By the ’70s and ’80s, the messaging shifted from birth control to “freshness”—code for “your natural smell isn’t ok.” These commercials thrived on insecurity and reinforced the idea that a woman’s natural scent was something to hide.
From Lysol to Goop: The Evolution of Vaginal Marketing
We’ve come a long way—but have we really? Today, the messaging is dressed up in wellness talk. Products promise to cleanse, balance, or enhance—even though your vagina is doing just fine on its own.
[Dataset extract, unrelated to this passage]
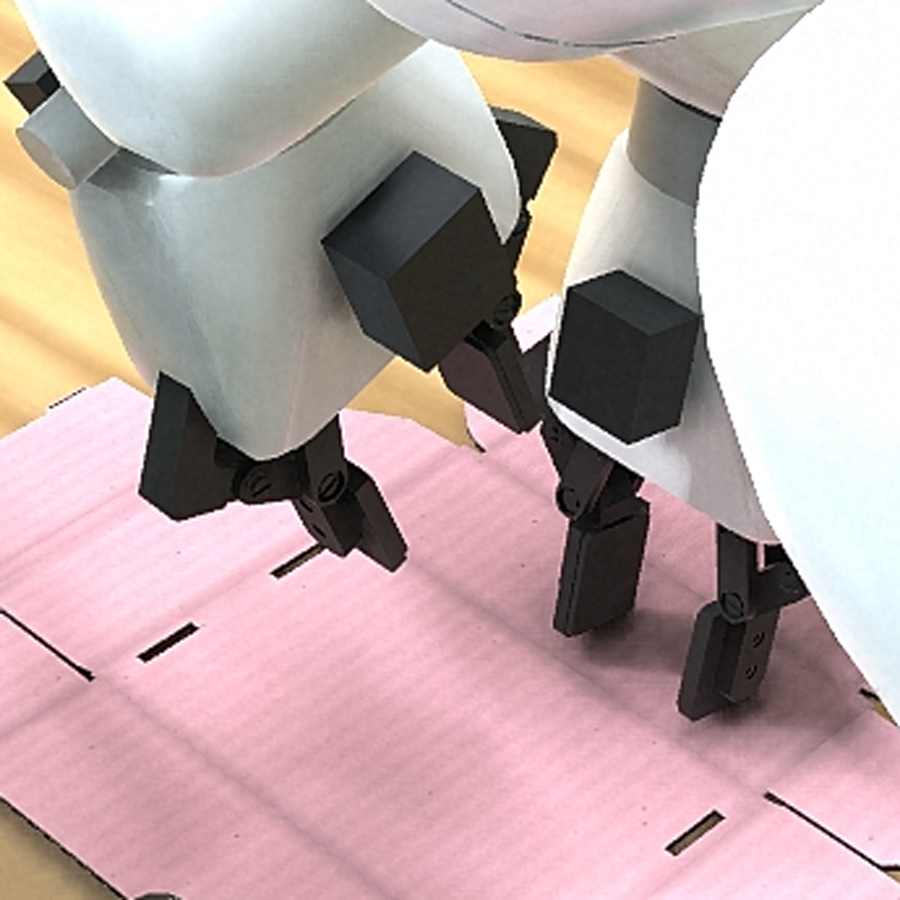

Some brands push back against this, like GOOP’s cheeky “This Smells Like My Vagina” candle. At best, they’re reclaiming the narrative. But even now, a lot of marketing still walks a tightrope between empowerment and exploitation.
Real Feminine Care: Respect, Not Shame
Looking back, it’s easy to see those old ads for what they were: toxic tools to sell fear and control. But we’re not buying it anymore. At Lādē Pops, we believe in care that respects your body—not shames it. No synthetic floral cover-ups. No outdated myths about cleanliness. Just real products made by women, for women.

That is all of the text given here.